You probably know that most leaves have a top (adaxial side) and a underside (abaxial side) both with a distinct function and structure. The top is built to protect the leaf; the underside is for exchanging gasses for photosynthesis. The intermediate layer is where photosynthesis takes place.

The upper most cell layer(s) is the epidermis. These cells have thick impermeable cell walls and form a continuous layer, mostly covered with a coating (cuticula). Epidermis cells don't contain any chloroplasts.

The outer most layer(s) of the underside is also called epidermis. The difference with the upper side are the stomata (pores). These groups of cells allow the leaf to exchange gasses (and contain chloroplasts). Mostly there is a mechanism to open and close a pore.

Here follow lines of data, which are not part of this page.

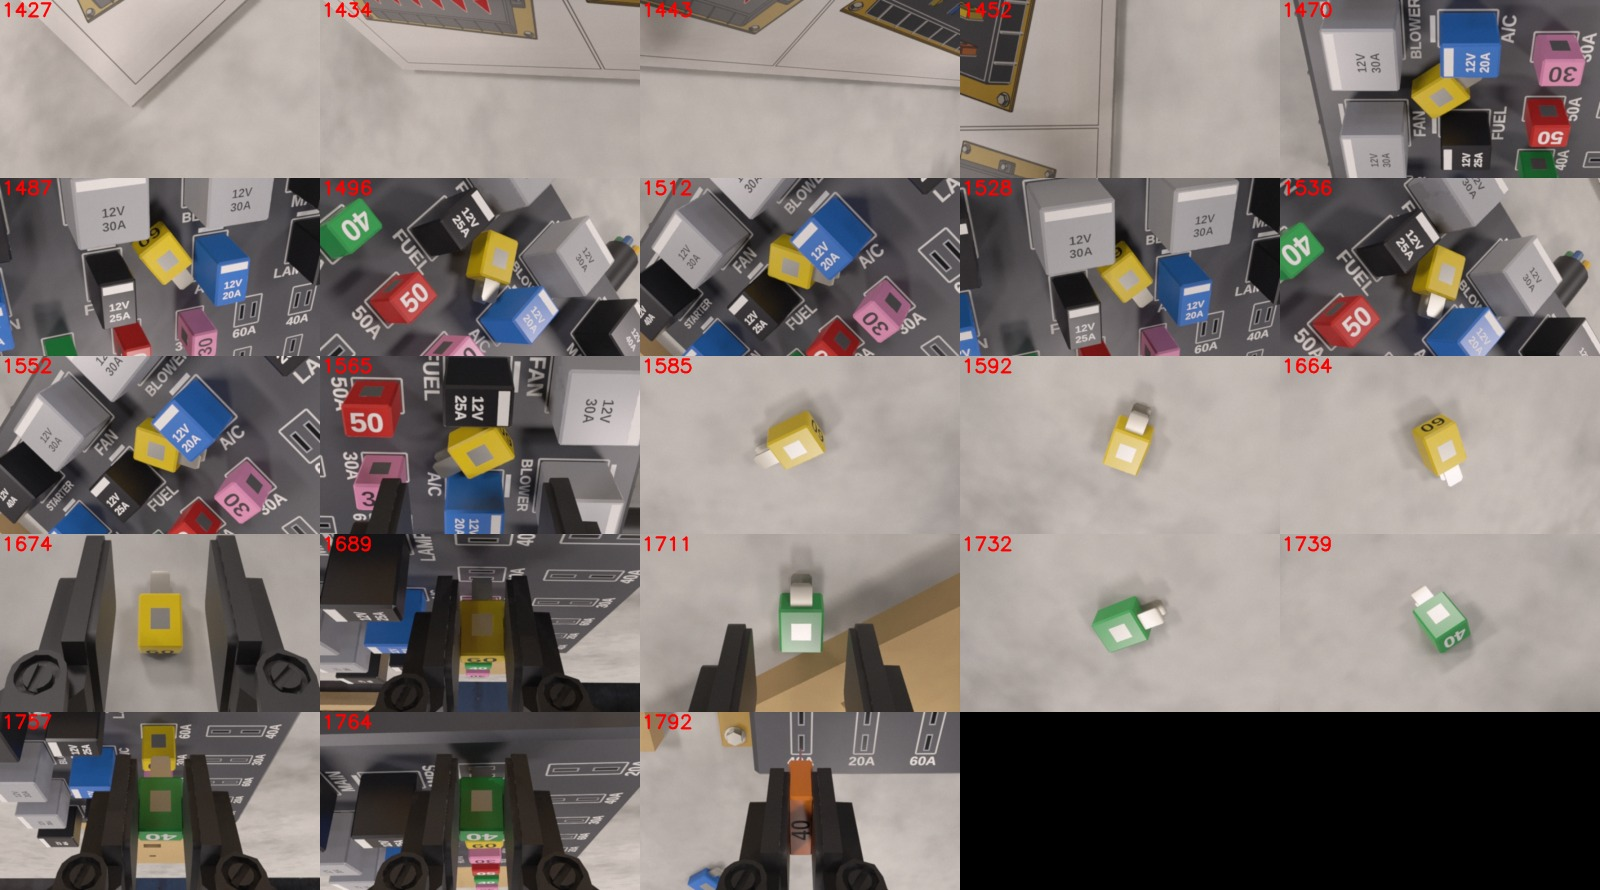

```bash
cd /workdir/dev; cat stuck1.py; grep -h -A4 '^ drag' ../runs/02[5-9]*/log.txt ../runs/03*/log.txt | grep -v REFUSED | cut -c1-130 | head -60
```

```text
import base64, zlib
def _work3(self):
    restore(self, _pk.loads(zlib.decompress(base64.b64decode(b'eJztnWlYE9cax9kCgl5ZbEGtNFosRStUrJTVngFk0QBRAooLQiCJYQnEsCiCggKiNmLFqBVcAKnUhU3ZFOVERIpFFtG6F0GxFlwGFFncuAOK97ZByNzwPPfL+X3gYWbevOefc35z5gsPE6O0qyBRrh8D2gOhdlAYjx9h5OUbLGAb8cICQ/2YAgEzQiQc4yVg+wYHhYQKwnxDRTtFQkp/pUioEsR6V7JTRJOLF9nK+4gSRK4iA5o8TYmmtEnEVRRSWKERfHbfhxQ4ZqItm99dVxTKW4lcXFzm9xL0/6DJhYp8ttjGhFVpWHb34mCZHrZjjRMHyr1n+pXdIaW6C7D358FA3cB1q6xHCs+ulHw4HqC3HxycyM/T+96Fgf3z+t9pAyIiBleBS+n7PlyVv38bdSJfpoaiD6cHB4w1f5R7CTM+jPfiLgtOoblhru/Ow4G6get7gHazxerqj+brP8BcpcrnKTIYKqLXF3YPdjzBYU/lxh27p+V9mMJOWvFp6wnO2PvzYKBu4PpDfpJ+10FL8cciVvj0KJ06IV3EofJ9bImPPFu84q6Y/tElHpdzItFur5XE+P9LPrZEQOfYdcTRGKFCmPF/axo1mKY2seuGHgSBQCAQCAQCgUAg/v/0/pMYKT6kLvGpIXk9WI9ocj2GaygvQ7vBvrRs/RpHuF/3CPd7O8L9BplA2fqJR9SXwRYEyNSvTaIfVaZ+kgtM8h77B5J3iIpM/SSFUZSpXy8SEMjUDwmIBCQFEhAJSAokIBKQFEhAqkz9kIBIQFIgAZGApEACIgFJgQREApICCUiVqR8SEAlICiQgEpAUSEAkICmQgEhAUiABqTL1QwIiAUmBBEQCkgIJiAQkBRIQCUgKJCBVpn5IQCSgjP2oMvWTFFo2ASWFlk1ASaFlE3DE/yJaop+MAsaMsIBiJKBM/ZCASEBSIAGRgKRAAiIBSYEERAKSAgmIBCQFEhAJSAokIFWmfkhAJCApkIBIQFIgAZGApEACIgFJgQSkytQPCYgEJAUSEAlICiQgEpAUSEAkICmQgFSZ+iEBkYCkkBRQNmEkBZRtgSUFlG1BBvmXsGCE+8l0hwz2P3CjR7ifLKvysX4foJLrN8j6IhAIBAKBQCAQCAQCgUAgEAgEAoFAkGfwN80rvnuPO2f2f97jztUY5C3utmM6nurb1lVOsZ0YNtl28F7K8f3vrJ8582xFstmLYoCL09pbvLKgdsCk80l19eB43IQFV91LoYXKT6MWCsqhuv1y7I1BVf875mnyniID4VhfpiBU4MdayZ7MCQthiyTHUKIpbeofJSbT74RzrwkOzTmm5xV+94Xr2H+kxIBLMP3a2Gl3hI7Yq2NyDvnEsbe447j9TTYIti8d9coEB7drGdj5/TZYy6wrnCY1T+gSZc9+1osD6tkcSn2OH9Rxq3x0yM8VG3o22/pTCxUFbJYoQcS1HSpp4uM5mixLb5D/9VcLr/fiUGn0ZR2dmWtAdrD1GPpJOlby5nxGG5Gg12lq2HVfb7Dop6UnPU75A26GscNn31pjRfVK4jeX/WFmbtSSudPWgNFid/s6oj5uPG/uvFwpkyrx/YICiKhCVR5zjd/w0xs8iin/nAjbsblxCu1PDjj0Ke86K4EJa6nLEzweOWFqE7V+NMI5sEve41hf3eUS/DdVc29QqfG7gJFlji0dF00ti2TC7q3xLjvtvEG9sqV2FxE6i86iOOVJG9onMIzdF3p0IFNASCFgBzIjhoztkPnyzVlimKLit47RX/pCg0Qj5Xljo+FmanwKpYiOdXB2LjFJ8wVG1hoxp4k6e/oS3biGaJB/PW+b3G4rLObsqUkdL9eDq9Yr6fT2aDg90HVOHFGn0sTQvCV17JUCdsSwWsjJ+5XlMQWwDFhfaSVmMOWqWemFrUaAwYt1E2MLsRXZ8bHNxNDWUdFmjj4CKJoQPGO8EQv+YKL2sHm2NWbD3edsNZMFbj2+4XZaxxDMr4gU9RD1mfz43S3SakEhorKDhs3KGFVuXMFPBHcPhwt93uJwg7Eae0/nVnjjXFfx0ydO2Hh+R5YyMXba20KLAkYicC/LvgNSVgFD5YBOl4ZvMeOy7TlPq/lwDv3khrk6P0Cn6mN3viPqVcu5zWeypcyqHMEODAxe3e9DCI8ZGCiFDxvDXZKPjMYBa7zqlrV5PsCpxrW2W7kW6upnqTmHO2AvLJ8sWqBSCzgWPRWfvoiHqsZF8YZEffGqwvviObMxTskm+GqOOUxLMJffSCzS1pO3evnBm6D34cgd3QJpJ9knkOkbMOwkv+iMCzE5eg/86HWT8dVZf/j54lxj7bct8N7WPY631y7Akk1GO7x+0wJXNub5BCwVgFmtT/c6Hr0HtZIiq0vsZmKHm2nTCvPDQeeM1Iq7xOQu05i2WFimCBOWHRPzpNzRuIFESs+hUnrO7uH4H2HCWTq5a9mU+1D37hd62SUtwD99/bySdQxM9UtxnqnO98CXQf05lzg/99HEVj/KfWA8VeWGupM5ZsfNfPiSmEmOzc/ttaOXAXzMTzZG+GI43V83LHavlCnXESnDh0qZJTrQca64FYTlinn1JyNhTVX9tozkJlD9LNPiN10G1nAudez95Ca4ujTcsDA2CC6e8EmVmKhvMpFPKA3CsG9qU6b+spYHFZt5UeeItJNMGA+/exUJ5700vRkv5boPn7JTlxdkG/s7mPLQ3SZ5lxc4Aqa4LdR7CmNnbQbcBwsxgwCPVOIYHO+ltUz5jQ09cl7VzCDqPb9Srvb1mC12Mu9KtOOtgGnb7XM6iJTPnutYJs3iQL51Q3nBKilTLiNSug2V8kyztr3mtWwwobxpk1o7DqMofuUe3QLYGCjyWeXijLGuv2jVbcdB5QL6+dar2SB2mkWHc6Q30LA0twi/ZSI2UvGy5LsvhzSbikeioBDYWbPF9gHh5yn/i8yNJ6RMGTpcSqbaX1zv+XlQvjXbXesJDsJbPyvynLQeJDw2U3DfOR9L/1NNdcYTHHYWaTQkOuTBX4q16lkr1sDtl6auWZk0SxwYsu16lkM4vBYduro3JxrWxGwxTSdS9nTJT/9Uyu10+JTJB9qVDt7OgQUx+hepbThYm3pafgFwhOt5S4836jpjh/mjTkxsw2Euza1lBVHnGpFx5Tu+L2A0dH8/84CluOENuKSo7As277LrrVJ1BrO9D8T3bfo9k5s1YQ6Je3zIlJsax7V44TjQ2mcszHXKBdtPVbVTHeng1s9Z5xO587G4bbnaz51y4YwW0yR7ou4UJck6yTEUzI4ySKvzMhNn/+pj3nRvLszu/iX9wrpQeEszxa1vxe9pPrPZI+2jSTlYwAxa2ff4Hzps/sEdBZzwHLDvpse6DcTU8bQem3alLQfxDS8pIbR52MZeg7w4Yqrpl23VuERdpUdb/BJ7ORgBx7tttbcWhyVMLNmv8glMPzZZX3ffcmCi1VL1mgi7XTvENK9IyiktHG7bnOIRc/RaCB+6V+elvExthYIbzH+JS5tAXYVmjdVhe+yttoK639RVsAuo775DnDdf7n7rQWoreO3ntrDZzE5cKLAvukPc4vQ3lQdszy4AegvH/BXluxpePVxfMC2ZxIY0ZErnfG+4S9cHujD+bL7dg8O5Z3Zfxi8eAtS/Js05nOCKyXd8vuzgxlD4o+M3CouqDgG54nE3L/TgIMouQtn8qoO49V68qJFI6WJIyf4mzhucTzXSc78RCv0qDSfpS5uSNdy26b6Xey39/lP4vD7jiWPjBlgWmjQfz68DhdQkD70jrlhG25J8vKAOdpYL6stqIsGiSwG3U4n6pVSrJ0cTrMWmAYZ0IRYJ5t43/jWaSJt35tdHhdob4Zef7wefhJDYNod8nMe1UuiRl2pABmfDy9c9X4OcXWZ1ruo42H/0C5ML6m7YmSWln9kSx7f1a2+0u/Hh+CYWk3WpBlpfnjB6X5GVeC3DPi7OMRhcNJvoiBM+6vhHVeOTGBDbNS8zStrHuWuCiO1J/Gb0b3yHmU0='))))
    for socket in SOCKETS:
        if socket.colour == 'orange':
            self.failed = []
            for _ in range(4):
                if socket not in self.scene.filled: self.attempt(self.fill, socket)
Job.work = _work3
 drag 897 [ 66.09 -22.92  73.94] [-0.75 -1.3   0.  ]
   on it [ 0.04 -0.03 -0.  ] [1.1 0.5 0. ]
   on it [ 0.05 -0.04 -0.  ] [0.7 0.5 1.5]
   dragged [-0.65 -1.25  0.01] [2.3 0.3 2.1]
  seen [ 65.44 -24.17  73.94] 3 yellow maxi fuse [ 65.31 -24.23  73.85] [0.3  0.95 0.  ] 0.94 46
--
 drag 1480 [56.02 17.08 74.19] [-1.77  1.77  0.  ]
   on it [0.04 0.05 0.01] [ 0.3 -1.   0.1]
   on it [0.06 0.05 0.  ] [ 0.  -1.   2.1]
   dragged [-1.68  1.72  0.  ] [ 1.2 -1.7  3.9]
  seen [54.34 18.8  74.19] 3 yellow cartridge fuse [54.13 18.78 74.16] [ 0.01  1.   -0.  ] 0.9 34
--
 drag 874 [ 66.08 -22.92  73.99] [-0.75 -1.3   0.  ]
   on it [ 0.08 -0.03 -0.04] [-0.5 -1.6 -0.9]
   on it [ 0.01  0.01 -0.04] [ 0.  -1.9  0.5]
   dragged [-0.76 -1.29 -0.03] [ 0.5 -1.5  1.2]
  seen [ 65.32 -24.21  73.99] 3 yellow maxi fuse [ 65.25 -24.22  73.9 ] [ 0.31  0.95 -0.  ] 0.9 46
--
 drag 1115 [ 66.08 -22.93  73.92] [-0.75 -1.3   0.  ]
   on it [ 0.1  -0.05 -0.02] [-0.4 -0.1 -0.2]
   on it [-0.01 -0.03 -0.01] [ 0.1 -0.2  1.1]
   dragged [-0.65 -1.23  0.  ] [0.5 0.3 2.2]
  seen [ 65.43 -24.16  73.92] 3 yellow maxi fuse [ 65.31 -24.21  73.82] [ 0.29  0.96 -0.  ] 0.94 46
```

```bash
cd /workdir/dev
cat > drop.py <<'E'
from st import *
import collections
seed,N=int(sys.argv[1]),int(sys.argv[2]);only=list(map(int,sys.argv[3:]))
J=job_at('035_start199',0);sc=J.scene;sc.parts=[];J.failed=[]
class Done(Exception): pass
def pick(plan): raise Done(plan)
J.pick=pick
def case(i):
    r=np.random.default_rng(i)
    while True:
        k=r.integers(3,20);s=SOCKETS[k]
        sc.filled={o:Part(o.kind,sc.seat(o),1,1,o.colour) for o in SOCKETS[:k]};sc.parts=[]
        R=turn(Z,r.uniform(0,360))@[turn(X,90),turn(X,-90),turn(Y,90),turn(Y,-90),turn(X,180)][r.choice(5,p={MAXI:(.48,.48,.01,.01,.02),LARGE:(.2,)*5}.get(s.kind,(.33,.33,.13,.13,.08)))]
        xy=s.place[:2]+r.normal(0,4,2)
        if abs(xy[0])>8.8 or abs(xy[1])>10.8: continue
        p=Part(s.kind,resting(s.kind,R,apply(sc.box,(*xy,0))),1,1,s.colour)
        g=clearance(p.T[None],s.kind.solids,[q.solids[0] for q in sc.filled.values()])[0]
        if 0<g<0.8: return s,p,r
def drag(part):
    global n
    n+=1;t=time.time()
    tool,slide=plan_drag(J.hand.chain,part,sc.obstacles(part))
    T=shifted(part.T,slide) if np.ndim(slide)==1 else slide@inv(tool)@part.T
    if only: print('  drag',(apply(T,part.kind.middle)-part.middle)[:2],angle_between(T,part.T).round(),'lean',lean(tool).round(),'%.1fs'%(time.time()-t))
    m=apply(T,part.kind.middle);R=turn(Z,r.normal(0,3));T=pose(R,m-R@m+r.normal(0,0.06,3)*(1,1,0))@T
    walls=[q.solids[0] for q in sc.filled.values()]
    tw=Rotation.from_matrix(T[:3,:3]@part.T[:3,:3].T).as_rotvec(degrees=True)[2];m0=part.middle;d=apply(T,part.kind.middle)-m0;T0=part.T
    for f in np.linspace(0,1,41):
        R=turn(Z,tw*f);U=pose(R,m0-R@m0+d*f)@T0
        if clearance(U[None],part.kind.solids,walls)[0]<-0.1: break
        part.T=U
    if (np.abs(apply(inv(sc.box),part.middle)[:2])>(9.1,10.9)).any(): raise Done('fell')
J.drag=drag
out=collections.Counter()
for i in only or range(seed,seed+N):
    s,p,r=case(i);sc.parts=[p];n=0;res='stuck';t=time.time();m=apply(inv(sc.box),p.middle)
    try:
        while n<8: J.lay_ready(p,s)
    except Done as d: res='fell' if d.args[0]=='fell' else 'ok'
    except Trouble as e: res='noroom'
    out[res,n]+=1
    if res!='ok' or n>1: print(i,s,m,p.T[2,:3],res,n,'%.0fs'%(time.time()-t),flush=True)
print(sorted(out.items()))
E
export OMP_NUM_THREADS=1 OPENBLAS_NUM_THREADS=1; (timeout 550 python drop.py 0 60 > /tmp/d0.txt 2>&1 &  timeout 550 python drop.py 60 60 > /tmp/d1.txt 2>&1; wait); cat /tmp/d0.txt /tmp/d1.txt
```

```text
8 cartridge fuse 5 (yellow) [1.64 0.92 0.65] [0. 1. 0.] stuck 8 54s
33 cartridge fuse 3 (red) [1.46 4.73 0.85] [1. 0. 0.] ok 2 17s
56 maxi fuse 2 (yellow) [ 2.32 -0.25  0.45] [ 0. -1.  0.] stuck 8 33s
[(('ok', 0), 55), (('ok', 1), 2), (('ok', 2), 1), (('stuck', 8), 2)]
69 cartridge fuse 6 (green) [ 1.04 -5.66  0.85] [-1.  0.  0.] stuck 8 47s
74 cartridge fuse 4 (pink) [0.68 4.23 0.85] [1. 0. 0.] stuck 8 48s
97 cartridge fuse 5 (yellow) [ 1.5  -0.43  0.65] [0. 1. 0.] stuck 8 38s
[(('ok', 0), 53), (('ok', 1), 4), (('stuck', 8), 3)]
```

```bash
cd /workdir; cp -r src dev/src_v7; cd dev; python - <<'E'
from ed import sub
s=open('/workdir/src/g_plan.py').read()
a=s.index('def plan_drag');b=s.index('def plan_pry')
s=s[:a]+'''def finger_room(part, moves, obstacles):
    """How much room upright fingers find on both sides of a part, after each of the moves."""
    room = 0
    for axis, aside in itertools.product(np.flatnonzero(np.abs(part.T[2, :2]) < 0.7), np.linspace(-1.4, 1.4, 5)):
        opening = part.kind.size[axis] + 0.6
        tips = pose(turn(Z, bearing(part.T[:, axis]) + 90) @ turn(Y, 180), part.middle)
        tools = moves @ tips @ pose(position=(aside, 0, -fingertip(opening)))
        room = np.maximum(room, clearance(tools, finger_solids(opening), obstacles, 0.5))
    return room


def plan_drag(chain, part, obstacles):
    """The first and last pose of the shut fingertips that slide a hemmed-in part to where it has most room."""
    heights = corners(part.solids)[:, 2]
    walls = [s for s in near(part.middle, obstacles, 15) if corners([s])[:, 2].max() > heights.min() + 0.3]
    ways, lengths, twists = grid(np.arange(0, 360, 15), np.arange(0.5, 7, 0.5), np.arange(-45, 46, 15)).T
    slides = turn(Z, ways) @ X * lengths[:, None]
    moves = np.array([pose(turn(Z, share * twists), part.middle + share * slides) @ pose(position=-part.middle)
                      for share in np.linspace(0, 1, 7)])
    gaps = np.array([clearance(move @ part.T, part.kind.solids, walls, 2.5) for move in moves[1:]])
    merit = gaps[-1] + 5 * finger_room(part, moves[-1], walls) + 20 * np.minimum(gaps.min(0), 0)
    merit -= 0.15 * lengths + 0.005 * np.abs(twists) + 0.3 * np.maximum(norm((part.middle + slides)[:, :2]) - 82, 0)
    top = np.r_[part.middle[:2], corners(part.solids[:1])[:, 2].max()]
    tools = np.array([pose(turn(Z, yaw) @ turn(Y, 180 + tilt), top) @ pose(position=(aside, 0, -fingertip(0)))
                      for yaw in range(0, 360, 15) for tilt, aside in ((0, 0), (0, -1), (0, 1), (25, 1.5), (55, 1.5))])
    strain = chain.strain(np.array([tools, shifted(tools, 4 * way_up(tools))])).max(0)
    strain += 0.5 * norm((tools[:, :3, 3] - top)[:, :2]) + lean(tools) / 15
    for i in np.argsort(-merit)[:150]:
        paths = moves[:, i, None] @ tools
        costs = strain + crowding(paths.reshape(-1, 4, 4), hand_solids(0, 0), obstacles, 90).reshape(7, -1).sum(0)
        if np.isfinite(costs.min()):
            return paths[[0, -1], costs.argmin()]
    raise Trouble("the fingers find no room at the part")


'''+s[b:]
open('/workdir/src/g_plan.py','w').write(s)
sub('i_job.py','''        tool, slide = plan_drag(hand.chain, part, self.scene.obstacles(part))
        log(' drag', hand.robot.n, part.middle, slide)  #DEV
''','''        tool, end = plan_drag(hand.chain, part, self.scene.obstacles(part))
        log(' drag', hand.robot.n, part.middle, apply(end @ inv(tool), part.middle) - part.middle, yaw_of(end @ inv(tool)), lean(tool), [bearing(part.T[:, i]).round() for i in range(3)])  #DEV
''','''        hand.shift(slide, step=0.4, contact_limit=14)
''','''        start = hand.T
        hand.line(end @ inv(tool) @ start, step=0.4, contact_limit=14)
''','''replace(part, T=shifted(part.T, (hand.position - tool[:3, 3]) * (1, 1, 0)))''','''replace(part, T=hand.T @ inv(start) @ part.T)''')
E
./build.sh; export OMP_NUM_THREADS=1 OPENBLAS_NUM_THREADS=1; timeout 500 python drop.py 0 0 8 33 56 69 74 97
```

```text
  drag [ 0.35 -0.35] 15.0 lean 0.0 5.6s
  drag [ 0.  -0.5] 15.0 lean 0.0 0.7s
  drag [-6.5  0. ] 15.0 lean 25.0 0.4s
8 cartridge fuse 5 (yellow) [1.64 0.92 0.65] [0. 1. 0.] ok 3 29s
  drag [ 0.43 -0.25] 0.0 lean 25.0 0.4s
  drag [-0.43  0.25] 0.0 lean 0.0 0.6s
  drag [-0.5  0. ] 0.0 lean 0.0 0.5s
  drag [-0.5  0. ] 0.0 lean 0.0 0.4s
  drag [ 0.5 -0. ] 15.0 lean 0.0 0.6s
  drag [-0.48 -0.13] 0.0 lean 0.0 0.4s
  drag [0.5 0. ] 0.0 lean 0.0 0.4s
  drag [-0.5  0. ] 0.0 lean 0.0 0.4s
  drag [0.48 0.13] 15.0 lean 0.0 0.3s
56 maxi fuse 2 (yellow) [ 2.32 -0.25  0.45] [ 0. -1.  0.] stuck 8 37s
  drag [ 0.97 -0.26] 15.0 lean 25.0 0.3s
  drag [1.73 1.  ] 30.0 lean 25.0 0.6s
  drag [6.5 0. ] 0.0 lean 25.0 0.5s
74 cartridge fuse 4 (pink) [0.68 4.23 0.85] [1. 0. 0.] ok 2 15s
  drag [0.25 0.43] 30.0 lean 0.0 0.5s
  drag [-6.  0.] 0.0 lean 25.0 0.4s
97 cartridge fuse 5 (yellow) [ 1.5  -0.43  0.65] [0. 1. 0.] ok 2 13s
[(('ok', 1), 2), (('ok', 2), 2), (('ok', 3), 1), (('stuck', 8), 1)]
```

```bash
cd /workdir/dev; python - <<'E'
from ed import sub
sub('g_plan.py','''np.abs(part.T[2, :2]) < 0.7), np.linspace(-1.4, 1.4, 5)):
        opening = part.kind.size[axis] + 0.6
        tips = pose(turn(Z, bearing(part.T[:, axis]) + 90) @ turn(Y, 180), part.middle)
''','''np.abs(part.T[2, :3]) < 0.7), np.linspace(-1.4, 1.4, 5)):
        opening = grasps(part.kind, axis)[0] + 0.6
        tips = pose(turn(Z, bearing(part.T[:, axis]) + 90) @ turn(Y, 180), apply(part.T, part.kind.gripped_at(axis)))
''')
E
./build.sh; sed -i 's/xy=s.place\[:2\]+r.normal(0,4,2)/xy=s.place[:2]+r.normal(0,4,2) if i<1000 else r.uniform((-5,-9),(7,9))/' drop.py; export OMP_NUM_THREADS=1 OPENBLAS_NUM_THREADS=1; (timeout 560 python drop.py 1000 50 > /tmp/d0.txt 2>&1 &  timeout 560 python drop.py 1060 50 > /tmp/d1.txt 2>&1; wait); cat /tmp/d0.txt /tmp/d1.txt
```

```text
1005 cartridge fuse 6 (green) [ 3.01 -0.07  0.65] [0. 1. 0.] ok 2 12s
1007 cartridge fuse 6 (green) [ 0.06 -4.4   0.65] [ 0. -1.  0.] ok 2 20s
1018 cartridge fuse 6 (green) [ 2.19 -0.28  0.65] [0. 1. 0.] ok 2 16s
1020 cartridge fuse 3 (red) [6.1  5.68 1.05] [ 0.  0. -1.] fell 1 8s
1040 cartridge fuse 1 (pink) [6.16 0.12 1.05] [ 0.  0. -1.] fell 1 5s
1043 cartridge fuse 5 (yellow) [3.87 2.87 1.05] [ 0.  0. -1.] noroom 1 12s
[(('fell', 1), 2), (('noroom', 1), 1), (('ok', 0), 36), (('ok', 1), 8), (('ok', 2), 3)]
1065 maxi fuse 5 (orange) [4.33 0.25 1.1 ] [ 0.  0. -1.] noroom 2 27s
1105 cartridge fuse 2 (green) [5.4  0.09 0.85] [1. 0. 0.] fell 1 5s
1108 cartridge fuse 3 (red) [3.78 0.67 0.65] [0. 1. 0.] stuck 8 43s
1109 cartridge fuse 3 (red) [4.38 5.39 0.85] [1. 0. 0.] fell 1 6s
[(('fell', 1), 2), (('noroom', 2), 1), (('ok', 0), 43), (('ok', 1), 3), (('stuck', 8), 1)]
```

The layers of cells between the epidermis is the mesophyll. These cells contain chloroplasts so photosynthesis can take place. The dense layer of cells underneath the upper epidermis is called the palisade parenchyma and collects the sun light.

The layers below the palisade parenchyma is called the spongy parenchyma. This airy layer is also connected to the stomata and the vascular bundles. Here the gasses for -and the products of- photosynthesis are transported.

The vascular bundles consist of two layers of cells: the xylem (the upper layer) and the phloem (the bottom layer). Through the xylem water -coming from the roots- is transported. Through the phloem the sugars are distributed to other parts of the plant.